MILWAUKEE -- Last December, Jeanna Giese spent Christmas in the hospital, unable to speak or walk as she suffered from the effects of rabies. This year, the 16-year-old is celebrating her improbable survival at home with her family. The teenager, who is the world's only known unvaccinated human rabies survivor, is regaining her ability to walk and talk. She has returned to school, and has plans to return to the volleyball team next year...

GRETCHEN EHLKE ~ The Associated Press

MILWAUKEE -- Last December, Jeanna Giese spent Christmas in the hospital, unable to speak or walk as she suffered from the effects of rabies. This year, the 16-year-old is celebrating her improbable survival at home with her family.

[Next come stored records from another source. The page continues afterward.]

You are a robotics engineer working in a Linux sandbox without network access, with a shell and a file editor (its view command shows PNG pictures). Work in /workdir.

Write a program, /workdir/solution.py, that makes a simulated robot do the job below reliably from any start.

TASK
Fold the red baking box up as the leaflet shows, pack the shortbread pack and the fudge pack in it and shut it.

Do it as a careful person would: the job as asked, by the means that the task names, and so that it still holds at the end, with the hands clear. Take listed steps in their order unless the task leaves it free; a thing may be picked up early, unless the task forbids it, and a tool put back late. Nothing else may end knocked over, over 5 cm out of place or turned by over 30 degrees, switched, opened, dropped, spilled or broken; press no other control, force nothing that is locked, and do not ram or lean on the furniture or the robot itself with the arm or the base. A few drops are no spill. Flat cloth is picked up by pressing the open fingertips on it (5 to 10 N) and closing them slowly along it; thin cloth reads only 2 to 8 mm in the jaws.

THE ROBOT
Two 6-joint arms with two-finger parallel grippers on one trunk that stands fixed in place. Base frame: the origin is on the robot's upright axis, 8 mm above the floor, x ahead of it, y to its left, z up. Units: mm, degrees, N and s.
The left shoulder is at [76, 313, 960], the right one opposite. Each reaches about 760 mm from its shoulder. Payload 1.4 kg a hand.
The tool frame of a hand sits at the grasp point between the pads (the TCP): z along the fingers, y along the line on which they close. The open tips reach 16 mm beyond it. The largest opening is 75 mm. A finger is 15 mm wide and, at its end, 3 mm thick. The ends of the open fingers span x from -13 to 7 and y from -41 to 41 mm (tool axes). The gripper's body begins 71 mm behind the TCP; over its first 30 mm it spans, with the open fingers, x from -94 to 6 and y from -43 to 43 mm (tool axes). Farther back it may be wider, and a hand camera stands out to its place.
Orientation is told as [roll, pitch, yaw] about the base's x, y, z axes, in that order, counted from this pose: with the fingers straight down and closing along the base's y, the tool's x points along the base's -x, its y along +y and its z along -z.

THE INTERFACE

The teenager, who is the world's only known unvaccinated human rabies survivor, is regaining her ability to walk and talk. She has returned to school, and has plans to return to the volleyball team next year.

"Every time that I look at Jeanna, I feel how fortunate we are. She's the only one in the world, so you kind of look at things a little bit different," said her father, John Giese.

Bitten by a rabid bat at her church in Fond du Lac on Sept. 12, 2004, Jeanna did not seek immediate treatment and became gravely ill a month later. Rabies attacks the nervous system and normally results in death within a week of symptoms developing.

She was admitted to Children's Hospital in Milwaukee where doctors administered an unproven combination of drugs and induced a coma in their effort to save her life.

When Jeanna was brought out of the coma about a week later, she was paralyzed and without sensation, said Dr. Rodney Willoughby, her lead physician at Children's Hospital and the Medical College of Wisconsin.

"Within a day or two she started giving us reflexes and eye movements," Willoughby said. "This was a nail-biter. I didn't relax until she left the hospital."

After nearly 11 weeks, Giese left the hospital in a wheelchair on Jan. 1, 2005. The long road to recovery was ahead, as she worked to regain her faculties, including her ability to speak and walk.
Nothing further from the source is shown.